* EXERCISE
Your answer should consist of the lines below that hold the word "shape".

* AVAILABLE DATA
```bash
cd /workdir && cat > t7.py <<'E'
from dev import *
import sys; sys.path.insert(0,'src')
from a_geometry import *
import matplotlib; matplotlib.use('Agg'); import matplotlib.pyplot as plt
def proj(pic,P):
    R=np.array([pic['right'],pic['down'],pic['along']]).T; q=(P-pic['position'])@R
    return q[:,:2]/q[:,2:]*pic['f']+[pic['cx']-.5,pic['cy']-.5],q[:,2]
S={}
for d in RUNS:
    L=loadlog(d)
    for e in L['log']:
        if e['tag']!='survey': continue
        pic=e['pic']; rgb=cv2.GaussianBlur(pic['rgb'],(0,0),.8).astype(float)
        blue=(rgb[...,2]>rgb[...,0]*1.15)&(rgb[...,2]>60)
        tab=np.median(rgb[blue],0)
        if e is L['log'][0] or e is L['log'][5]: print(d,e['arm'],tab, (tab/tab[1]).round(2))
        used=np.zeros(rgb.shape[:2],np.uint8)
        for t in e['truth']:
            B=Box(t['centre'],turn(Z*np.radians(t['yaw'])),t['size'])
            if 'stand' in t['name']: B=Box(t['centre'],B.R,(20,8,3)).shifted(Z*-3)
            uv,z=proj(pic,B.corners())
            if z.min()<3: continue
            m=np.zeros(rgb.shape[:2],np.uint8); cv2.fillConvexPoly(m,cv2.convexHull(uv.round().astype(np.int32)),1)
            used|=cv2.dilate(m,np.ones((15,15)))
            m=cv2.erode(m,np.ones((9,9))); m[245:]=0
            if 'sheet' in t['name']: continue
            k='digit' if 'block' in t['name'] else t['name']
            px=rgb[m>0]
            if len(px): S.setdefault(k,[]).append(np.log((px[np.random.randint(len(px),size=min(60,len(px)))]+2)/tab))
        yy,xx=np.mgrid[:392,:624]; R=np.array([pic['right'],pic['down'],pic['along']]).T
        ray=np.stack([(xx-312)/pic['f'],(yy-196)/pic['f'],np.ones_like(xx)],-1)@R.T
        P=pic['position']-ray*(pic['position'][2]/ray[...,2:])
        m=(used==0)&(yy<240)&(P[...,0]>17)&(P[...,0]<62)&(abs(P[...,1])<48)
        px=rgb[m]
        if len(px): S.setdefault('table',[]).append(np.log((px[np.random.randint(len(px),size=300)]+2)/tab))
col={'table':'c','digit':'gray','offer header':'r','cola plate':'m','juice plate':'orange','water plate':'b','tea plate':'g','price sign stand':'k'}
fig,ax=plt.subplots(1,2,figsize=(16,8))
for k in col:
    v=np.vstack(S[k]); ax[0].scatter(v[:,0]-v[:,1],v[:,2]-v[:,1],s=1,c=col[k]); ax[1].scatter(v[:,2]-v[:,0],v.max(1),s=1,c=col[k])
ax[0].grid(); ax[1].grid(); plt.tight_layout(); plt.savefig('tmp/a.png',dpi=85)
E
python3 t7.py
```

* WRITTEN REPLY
        used=np.zeros(rgb.shape[:2],np.uint8)
            m=np.zeros(rgb.shape[:2],np.uint8); cv2.fillConvexPoly(m,cv2.convexHull(uv.round().astype(np.int32)),1)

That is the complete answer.